オビアゲリ・エゼクウェシリ 世界銀行アフリカ地域担当副総裁 アフリカで何かが起こりつつある。何十年もの苦境を経て、アフリカの多くの国々はようやく窮地を脱し、より迅速で安定した経済成長の道を歩み始めたようにみえる。
アフリカ経済は、30年ぶりに初めて世界経済と歩調を合わせて発展し、2年連続で5.4%の平均成長率を達成している。原油と鉱物の価格上昇がこうした成長の一端を担っているが、今日、アフリカの全人口の3分の1以上が暮らす資源に乏しい国々でも、過去10年間に4%以上もの成長を遂げている。
政策面でも改善がみられる。インフレ、財政赤字、為替レート、対外債務の返済において管理が向上し、経済が貿易や民間企業に一段と開放されている。政府の統治機能も改善されつつあり、民主主義や不正の取締り強化も進んでいる。経済成長のおかげで、貧困との闘いにも成果が上がり、ミレニアム開発目標(MDGs)を達成するための努力が実を結びつつある。

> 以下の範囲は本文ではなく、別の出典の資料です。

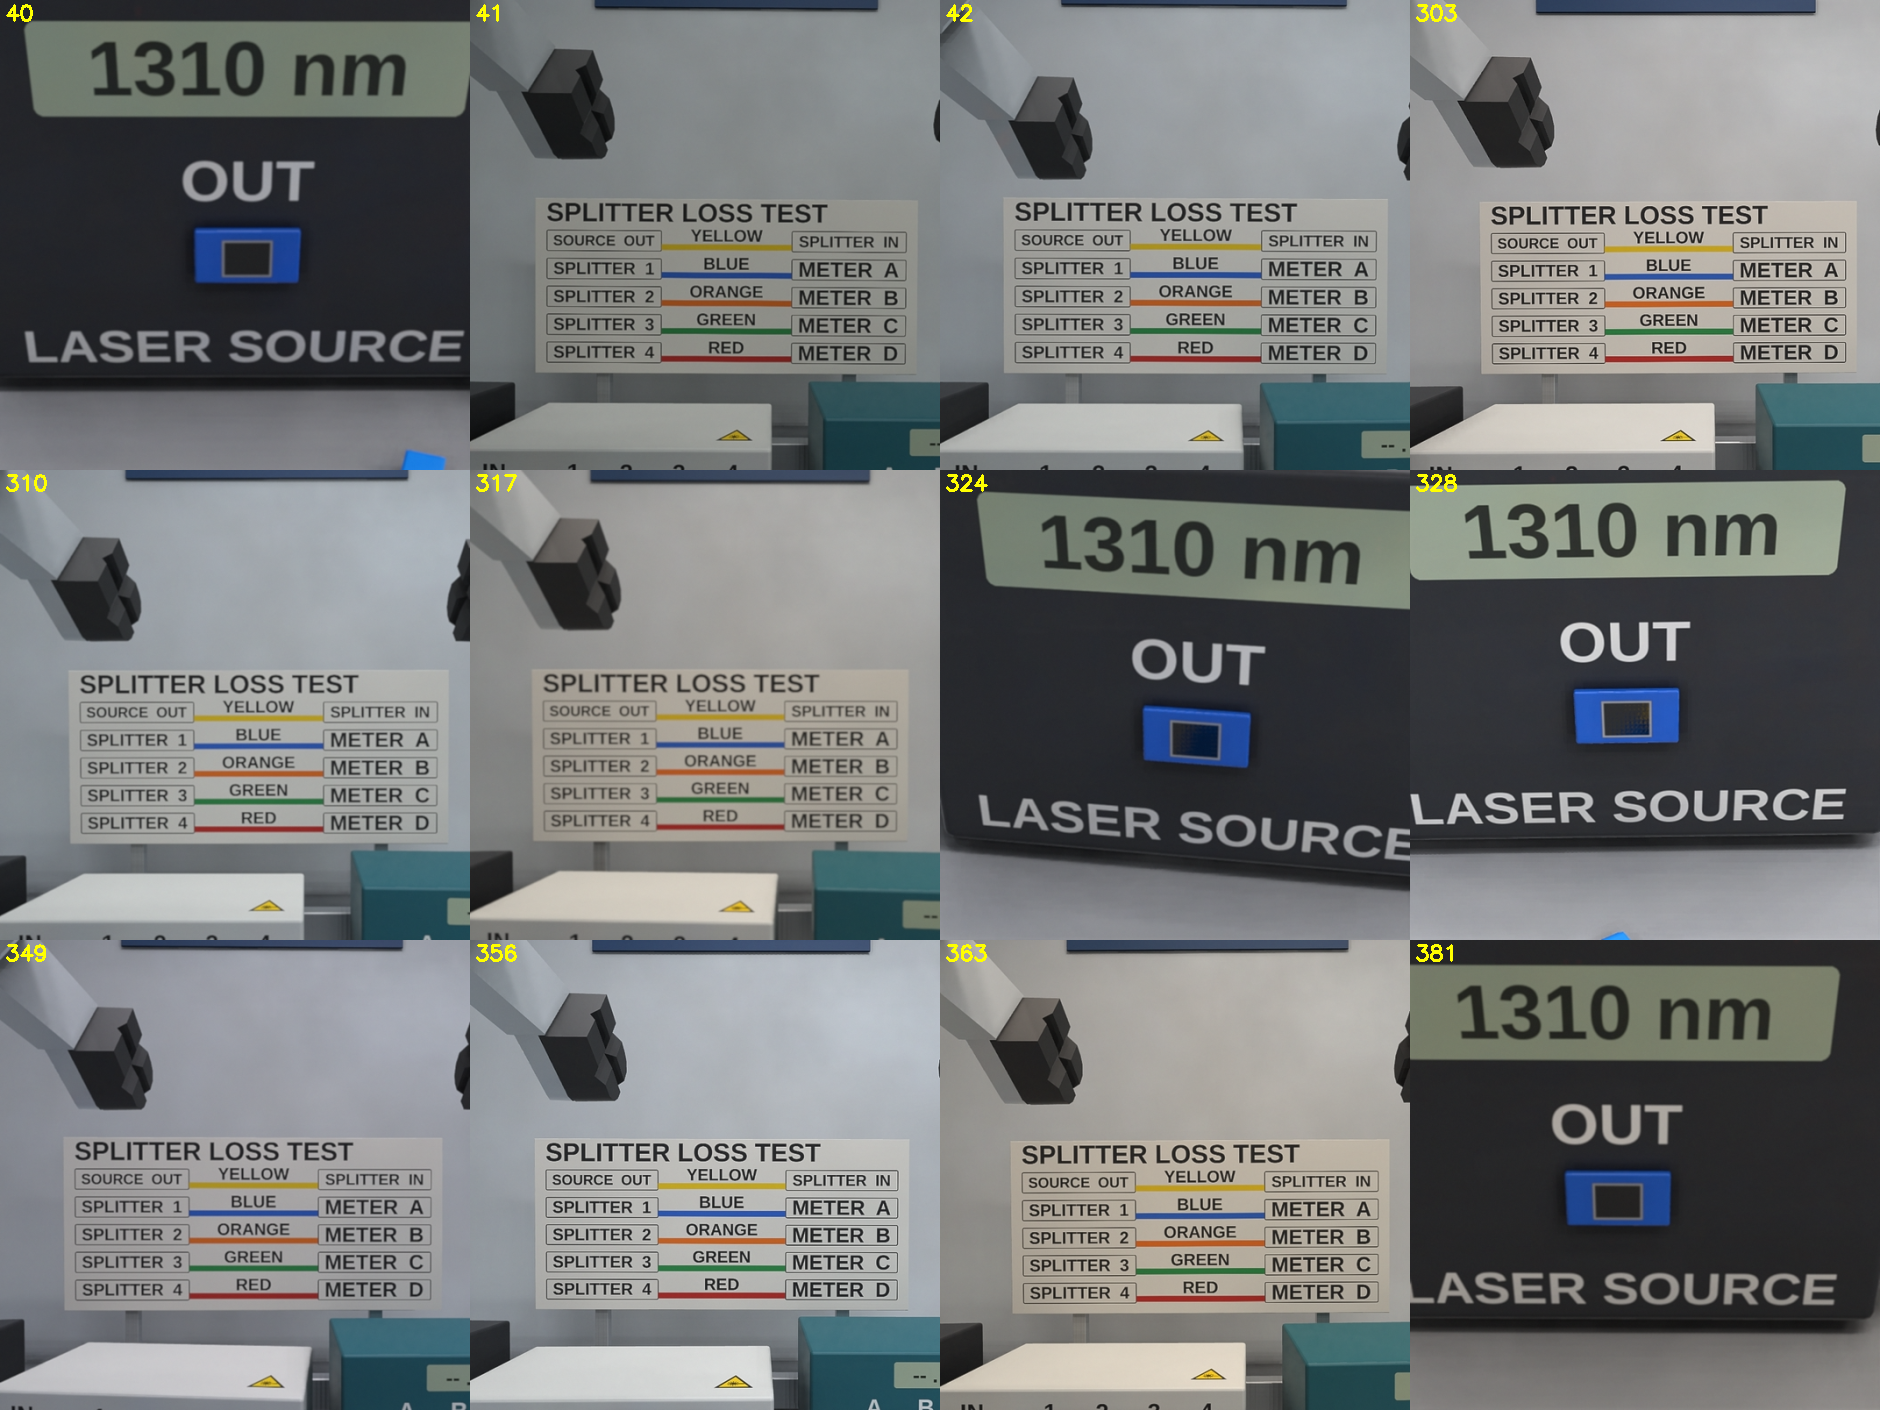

例えば、小学校に通うアフリカの子供たちの割合は、1991年に72%だったのが、2004年には96%に増えたほか、貧困の割合も44%(90年)から2015年には38%まで削減される見通しである。だが、こうしたプラスの兆候とは裏腹に、依然として深刻な課題が多く残っている。アフリカの人口の3分の1は、低成長国、もしくは全く成長していない国々に暮らしており、彼らの生活は悲惨で、悪化の一途をたどっている。
ここ数年、国際社会はアフリカをしだいに重視するようになり、成長促進と生活水準の向上にひたすら励むアフリカの努力に対し、一段と認識が高まってきている。にもかかわらず、公的援助増額の合意は遅々として具体化していない。我々はアフリカのパートナーとして、約束を果たす必要がある。
アフリカの一般市民の生活向上を実現しようとするならば、国際社会はパートナーとしてアフリカを引き続き支援していかなければならない。それは、貿易に対する門戸開放の動きを実行し、約束どおりに援助を提供し、この将来性にあふれるアフリカが、その潜在的可能性を実現できるよう支援していくことにつながる。我々の仕事は、アフリカの国造りとか、そのための監督ではなく、アフリカの潜在力を解き放つことである点をよく理解している。
2005年に英国・グレンイーグルズで開催されたG8サミット(主要国首脳会議)で、日本は向こう3年間でアフリカへの政府開発援助(ODA)を倍増すると公約した。日本は今年、この約束を果たす意志のあることを、世界に示すことのできる2つの機会に恵まれる。
まず、5月に横浜で開催される第4回アフリカ開発会議だ。ここでは、アフリカの課題についてのアジアの見解を、アフリカ開発に関する国際的会合の最前線に押し出す機会となろう。さらに、7月に北海道洞爺湖で開かれるG8サミットでは、グレンイーグルズでの期待に応えるため、日本がとるべき方向性をしっかりと示し、G8のメンバーに同様の行動をとることを促す絶好の機会となろう。 今日、アフリカの全人口のほぼ半数は14才未満の子供たちである。彼らは明日を担う起業家であり、教員、技術者、そして農民なのである。彼らは世界の中で引けをとらずに前進できると期待するだろう。我々は彼らを失望させてはいけない。日本の力強いリーダーシップと支援により、決してそうはさせないと確信している。